Blogs

(LifeSiteNews) — There should be an entire category of news stories committed exclusively to tracking the many crimes that LGBT activists assured us would never happen but are, nevertheless, still happening consistently. Currently, for example, anyone who points out that allowing biological men into women’s facilities based exclusively on their self-identification as women will have obvious consequences is told that a) this is “transphobia” and b) such things will not happen. 

When they do happen, of course, LGBT activists are more concerned about the impact of these stories on their political agenda than about the victims suffering from the consequences of their agenda, such as the three juvenile girls who were exposed to a male identifying as female in a YMCA in Xenia, Ohio: 

A Fairborn resident is facing charges following complaints of a naked man in the women’s locker room at the YMCA in Xenia.
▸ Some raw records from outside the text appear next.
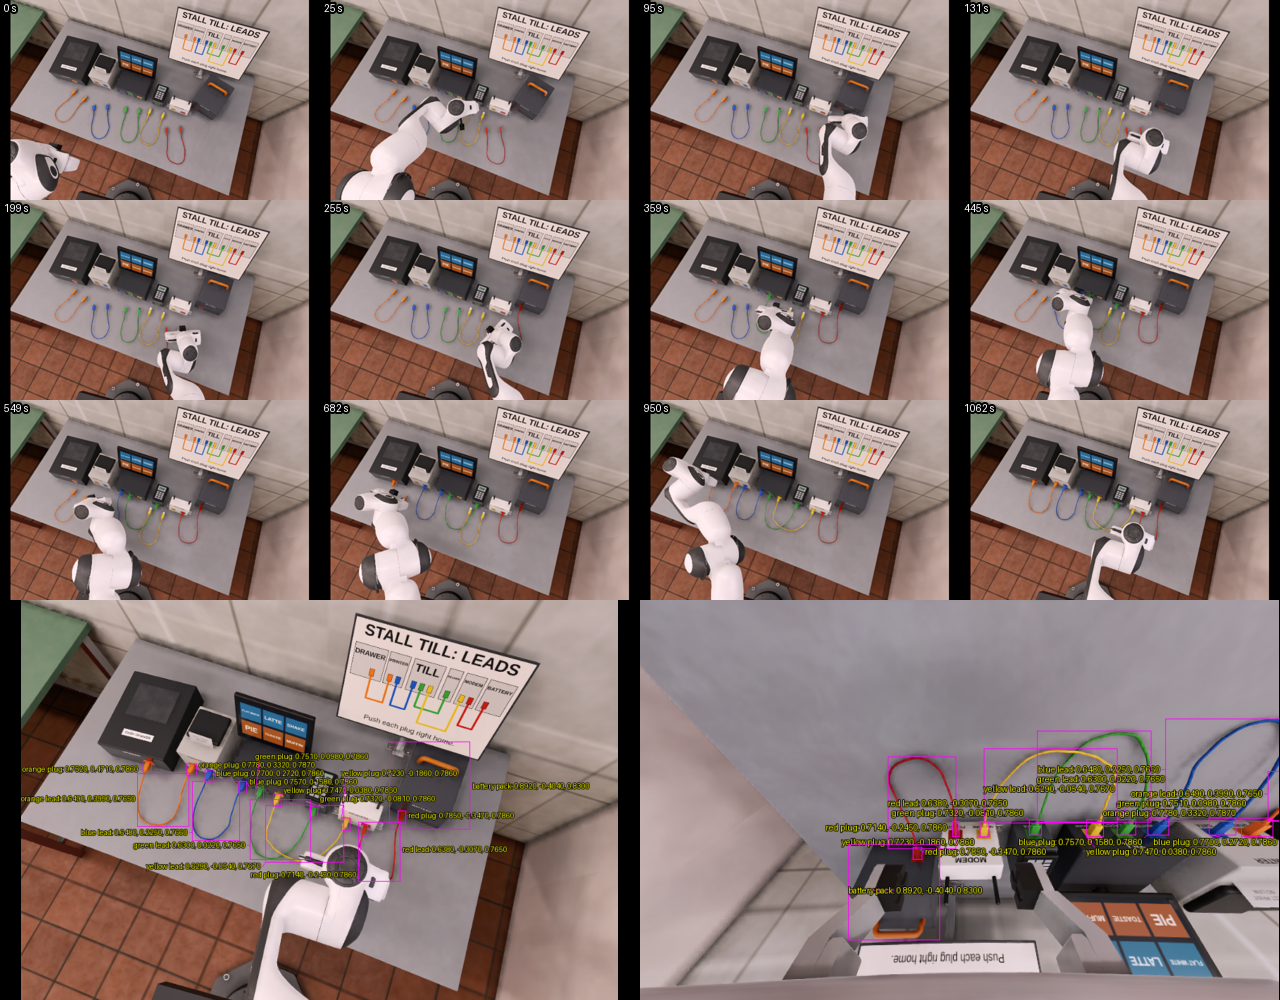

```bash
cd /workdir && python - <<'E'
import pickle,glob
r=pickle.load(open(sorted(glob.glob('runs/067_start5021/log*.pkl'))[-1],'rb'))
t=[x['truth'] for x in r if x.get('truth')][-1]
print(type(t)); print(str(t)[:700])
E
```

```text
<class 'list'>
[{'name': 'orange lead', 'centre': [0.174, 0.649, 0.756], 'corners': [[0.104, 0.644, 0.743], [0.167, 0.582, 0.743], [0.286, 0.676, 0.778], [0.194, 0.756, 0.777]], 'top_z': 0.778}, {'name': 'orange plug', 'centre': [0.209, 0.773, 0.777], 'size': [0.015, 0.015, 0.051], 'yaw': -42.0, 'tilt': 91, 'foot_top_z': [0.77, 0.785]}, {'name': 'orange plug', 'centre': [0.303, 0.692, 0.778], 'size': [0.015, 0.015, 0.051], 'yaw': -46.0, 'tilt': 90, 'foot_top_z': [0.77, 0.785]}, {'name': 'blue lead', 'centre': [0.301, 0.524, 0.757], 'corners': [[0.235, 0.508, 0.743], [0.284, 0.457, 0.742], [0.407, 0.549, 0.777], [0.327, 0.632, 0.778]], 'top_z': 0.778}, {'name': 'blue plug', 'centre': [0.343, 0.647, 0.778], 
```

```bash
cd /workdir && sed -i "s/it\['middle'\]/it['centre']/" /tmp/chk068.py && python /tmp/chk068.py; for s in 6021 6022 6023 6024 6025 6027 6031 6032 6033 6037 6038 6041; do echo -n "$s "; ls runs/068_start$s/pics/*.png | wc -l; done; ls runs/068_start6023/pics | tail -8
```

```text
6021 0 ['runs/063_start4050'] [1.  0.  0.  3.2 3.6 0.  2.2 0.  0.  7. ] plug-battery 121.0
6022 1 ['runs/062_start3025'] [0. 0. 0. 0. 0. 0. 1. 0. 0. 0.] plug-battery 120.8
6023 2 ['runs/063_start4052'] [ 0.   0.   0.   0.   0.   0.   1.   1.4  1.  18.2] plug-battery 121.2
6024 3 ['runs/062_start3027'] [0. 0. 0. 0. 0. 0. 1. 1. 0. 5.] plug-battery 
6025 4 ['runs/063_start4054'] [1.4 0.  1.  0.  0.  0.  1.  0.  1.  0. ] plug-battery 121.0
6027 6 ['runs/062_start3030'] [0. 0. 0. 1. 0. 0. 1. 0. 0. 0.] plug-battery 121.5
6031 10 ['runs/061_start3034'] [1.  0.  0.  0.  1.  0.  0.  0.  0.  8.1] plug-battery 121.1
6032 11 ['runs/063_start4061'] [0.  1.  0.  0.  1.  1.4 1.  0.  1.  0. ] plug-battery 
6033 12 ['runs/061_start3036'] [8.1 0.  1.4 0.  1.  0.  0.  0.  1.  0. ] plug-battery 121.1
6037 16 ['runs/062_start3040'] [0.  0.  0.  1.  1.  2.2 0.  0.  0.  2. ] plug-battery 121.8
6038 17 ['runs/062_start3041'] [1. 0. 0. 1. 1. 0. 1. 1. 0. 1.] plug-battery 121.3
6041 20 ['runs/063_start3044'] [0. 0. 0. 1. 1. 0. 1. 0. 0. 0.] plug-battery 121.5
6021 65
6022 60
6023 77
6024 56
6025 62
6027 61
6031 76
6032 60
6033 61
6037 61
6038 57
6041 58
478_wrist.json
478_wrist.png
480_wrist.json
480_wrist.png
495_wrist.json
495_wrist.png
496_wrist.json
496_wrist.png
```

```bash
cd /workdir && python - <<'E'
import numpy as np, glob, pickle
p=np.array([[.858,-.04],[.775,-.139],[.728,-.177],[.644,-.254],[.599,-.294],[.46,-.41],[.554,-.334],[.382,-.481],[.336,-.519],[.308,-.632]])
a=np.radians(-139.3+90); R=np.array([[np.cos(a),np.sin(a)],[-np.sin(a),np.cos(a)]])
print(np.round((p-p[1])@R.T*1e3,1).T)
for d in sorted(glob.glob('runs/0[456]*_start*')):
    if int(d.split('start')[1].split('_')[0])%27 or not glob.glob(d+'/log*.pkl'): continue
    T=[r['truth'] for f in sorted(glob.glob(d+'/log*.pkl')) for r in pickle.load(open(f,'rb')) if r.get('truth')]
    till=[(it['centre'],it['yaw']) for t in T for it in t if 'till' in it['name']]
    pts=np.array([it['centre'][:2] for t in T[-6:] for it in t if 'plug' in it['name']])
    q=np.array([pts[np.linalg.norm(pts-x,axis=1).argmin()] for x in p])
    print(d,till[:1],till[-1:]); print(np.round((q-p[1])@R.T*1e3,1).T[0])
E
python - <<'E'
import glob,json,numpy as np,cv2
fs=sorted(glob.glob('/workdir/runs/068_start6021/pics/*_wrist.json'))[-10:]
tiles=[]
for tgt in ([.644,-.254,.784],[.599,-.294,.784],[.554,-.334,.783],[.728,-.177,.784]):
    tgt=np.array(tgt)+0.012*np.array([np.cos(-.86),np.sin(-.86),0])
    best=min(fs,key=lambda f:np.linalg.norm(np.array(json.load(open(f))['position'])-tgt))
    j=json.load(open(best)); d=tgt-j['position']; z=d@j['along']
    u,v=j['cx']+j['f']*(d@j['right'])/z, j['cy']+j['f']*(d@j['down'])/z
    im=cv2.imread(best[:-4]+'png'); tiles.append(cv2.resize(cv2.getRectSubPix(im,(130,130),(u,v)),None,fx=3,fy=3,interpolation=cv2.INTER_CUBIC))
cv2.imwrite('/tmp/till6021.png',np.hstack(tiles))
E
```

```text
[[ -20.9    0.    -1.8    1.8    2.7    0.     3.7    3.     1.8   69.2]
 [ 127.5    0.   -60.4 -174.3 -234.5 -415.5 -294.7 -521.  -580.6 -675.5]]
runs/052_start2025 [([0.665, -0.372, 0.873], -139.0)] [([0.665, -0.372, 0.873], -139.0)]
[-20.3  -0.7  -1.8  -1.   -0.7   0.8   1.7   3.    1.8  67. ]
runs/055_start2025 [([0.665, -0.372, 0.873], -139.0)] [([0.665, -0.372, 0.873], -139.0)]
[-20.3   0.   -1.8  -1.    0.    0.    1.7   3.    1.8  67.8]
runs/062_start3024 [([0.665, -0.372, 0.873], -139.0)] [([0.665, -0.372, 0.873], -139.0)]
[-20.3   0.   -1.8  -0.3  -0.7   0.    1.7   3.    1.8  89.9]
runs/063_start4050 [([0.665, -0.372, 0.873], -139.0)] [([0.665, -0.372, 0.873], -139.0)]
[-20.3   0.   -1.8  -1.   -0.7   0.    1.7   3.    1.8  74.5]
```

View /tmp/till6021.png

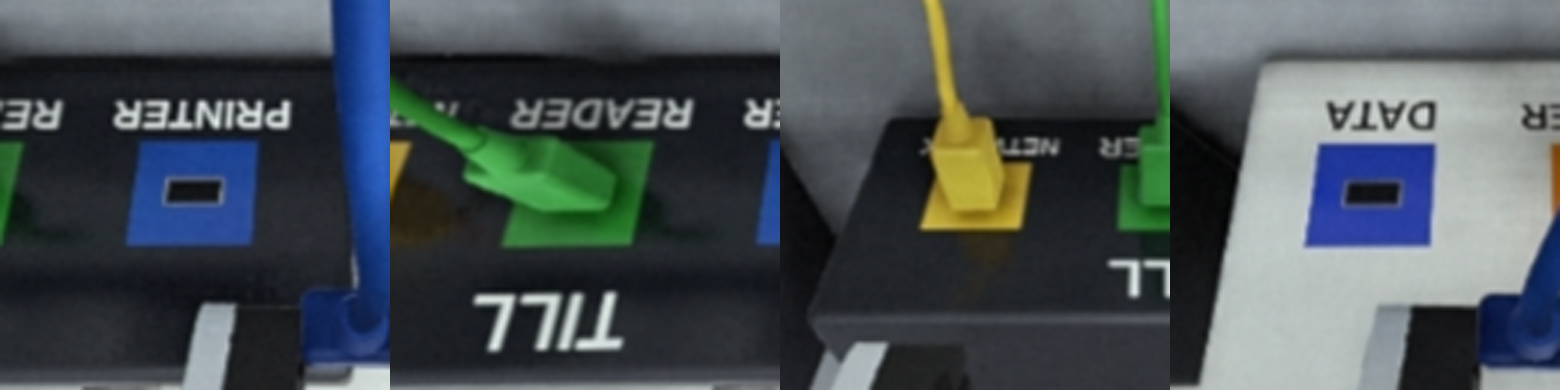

Darren Glines has been charged and arraigned on three counts of public indecency. The charges stem from three different incidents in which witnesses allege Glines exposed themselves in the women’s locker room at the YMCA in Xenia. In the police report, one of the witnesses said Glines identified themselves as a woman.

You’ll notice that despite the criminal charges and the name “Darren,” the media still cautiously refers to the criminal by the awkward pronoun “themselves” because it is important that the preferred pronouns of perverts be treated with the utmost respect.  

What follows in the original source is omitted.